Brower I, 93 F. Supp.2d at 1089. The Ninth Circuit subsequently affirmed, finding that the Secretary was required to affirmatively find that the fishery either was or was not having a significant adverse impact, and could not rely on "insufficient evidence" to default to a finding of no significant adverse impact. Brower II, 257 F.3d at 1066-67. Such an approach, it reasoned, would discourage proactive fact-finding and research:
For example, the Secretary could deliberately drag his feet in commencing studies or while conducting studies and then conclude there was insufficient evidence to warrant finding a significant adverse impact on the ETP dolphin stocks. Similarly, the Secretary could limit the studies' breadth and then discover that there was insufficient evidence to warrant finding a significant adverse impact on the ETP dolphin stocks.
Id. at 1067. The Ninth Circuit further found that the Secretary had failed without justification to obtain and consider preliminary data from any of the mandated stress research projects, and that all of the available evidence indicated that dolphins were adversely impacted by the fishery. Id. at 1068-71. Accordingly, the Secretary had acted contrary to law and abused his discretion in making the initial finding. Id. at 1071.

  E. The Final Finding

  In preparation for the final finding, the Department of Commerce's National Oceanic and Atmospheric Administration ("NOAA") Fisheries, also referred to as the National Marine Fisheries Services ("NMFS"), expanded its dolphin research program through its Southwest Fisheries Science Center in La Jolla, California. AR 861 at 5519-20. The program, which was developed in consultation with the MMC and the IATTC, underwent extensive peer review through the Center of Independent Experts, and resulted in "a substantial body of information" including:
dolphin abundance data, fishery mortality estimates, a review of scientific literature on stress in marine mammals, results from a necropsy study of dolphins killed in the fishery, a review of historical demographic and biological data related to dolphins involved in the fishery, results from an experiment involving the repeated chasing and capturing of dolphins, and information regarding variability in the biological and physical features of the ETP ecosystem over time.
AR 861 at 5518, 5520. This effort culminated in NOAA's peer reviewed, September 17, 2002 "Report of the Scientific Research Program under the International Dolphin Conservation Program Act" (hereafter "Final Science Report" or "FSR"). AR 861.

  In September 2002, NOAA also convened two expert panels: the Ecosystem Expert Panel (which examined whether changes to the ecosystem could be affecting dolphin populations in the ETP), and the Indirect Effects Panel (which examined whether stress or other indirect effects of the fishery could be affecting dolphin populations in the ETP).

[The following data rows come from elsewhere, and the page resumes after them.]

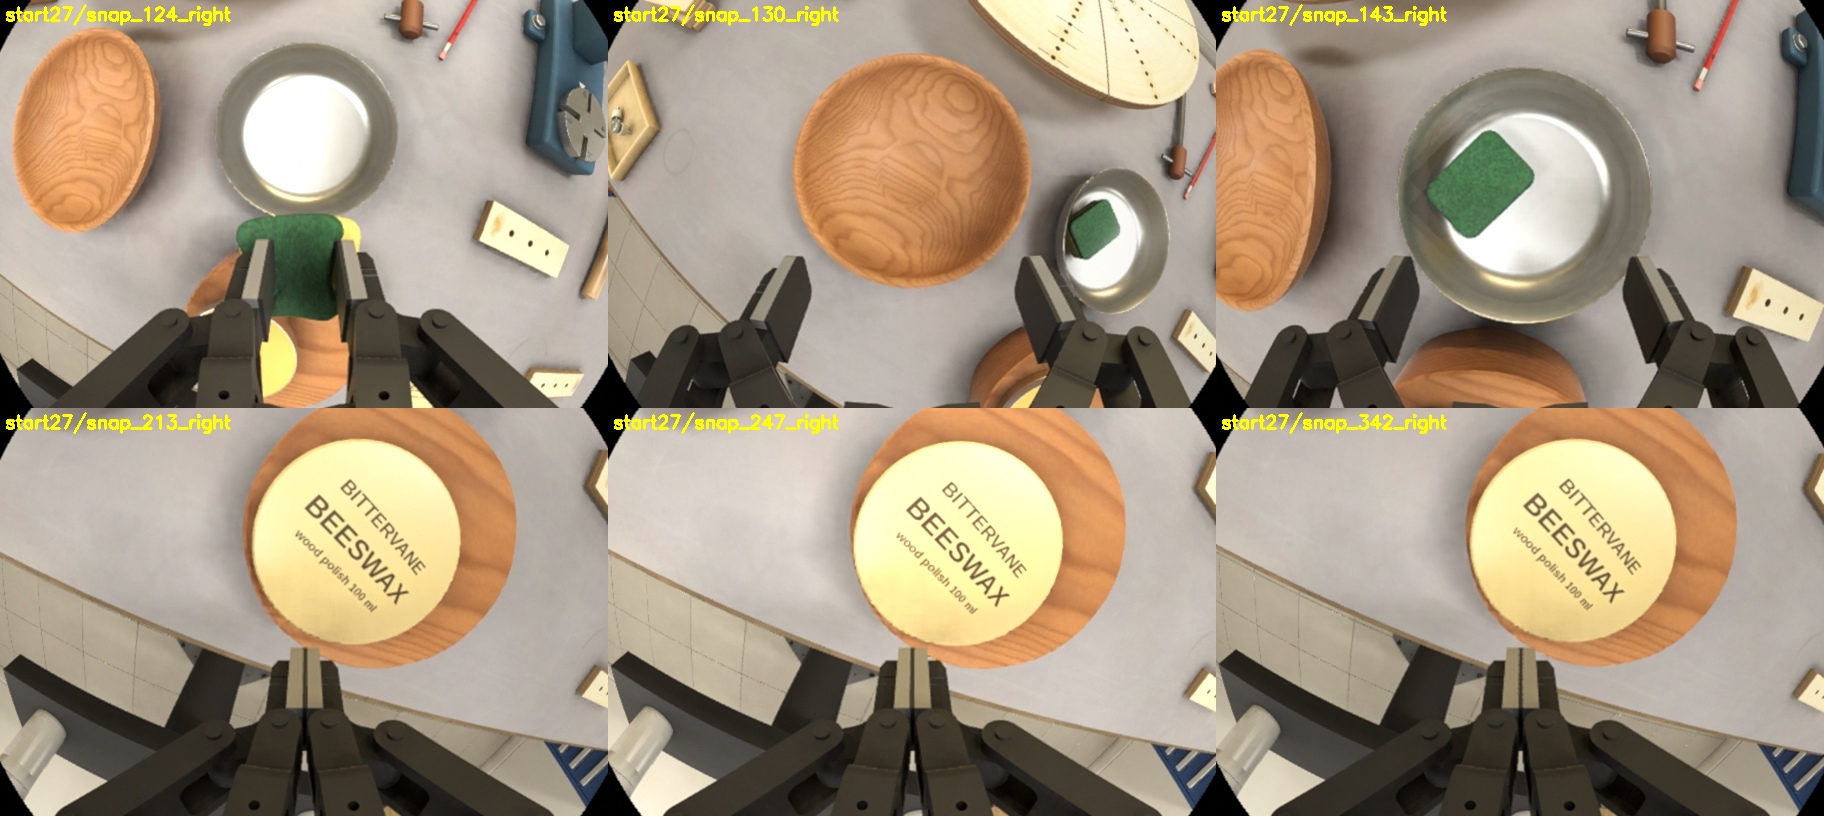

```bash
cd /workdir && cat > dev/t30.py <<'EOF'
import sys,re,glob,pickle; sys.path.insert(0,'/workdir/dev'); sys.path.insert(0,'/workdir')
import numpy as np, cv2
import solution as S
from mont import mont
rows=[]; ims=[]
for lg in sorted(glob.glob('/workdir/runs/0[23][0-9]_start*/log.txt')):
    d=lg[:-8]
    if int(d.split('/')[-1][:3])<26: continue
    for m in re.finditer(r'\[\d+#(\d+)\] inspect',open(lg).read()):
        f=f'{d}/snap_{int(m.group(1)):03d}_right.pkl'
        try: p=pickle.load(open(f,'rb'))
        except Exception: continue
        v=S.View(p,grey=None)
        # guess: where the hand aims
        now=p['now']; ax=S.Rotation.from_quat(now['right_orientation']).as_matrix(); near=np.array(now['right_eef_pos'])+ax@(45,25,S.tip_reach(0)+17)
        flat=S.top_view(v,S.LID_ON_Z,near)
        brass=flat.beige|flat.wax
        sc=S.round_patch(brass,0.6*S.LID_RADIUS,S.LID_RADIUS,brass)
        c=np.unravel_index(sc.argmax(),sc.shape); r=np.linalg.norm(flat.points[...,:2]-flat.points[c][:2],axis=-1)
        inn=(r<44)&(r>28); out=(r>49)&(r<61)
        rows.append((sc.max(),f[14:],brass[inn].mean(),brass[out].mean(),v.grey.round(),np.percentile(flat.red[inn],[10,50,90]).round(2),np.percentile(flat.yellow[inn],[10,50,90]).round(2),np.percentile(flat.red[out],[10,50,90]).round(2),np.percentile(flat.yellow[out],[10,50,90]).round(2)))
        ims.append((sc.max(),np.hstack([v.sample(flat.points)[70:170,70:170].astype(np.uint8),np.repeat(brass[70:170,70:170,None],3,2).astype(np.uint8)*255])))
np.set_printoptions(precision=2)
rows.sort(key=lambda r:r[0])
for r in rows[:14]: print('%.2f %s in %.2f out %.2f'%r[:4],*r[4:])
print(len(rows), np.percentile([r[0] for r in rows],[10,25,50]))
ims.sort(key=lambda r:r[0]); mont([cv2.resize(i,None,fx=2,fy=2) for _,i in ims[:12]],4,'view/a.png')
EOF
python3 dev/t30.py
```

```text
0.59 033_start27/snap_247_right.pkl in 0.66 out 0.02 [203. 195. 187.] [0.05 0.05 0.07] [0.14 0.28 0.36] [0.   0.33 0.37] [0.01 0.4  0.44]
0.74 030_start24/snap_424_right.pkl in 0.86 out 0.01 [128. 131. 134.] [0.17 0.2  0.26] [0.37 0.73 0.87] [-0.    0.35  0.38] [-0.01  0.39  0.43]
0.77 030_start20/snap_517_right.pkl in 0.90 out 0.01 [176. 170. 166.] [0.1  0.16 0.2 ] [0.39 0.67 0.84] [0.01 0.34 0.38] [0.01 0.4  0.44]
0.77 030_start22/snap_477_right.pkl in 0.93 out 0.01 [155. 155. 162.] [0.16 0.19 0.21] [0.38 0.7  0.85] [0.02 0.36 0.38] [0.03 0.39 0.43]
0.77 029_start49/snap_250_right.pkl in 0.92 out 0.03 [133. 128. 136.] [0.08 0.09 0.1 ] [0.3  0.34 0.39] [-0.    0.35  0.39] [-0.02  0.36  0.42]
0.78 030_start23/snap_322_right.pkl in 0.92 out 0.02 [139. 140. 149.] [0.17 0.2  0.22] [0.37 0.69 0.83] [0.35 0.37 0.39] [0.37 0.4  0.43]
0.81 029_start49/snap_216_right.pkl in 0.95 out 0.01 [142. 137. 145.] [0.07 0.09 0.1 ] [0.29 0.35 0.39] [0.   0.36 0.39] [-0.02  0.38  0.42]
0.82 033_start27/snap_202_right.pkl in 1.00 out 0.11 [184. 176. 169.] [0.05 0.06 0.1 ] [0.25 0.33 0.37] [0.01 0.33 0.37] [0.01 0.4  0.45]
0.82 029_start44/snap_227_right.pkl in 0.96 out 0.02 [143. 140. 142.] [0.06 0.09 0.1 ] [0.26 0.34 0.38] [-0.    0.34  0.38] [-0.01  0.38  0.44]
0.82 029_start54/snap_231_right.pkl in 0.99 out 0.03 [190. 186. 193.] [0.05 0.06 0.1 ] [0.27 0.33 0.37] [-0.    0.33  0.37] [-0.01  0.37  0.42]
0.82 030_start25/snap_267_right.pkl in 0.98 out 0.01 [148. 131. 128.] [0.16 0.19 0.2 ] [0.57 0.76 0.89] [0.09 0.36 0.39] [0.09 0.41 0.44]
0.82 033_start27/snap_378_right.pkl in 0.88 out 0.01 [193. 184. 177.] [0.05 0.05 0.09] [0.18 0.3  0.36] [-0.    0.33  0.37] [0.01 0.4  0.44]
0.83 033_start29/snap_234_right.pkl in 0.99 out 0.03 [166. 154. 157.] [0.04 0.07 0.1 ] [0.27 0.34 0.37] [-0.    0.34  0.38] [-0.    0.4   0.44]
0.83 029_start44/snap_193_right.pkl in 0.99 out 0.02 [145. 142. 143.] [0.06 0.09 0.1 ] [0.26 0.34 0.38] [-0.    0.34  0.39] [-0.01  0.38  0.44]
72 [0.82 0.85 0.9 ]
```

Panelists were nominated by the public, with the help of scientific and professional societies and were selected by a committee which included representatives from NOAA, the IATTC, the MMC, and an independent scientific body. AR 939 at 6034; AR 856. The five panelists on each panel were asked to provide individual comments based on peer-reviewed scientific information in the field and their own expertise. Id. In addition to the Final Science Report and the expert panelist opinions, the MMC and the IATTC also provided comments to the Secretary, as did members of the public.*fn3

  To further assist the Secretary in making the final finding, he adopted, after public comment, a formal decision-making framework referred to as the "Organized Decision Process" ("ODP"). 67 Fed. Reg. 54633 (Aug. 23, 2002); AR 817. The ODP directed the Secretary to consider and address four separate questions in making his final finding: (1) Ecosystem Question, (2) Direct Mortality Question, (3) Indirect Effects Question, and (4) Growth Rate Question. AR 817 at 5322-23. On December 31, 2002, the Secretary addressed these four questions and made his final finding, through his designee, Dr. William T. Hogarth, NOAA Assistant Administrator for Fisheries, that "the intentional deployment on or encirclement of dolphins with purse seine nets is not having a significant adverse effect on any depleted dolphin stock in the ETP." AR 939 at 6032. As a result of this final finding, the Secretary re-defined the term dolphin safe pursuant to the IDCPA. Whereas, previously, tuna caught using purse seine nets could not be labeled dolphin safe, now such tuna would be labeled dolphin safe so long as no dolphins were reported to have been "killed or seriously injured in the set in which the tuna was harvested." Id.; 16 U.S.C. § 1385(h)(1).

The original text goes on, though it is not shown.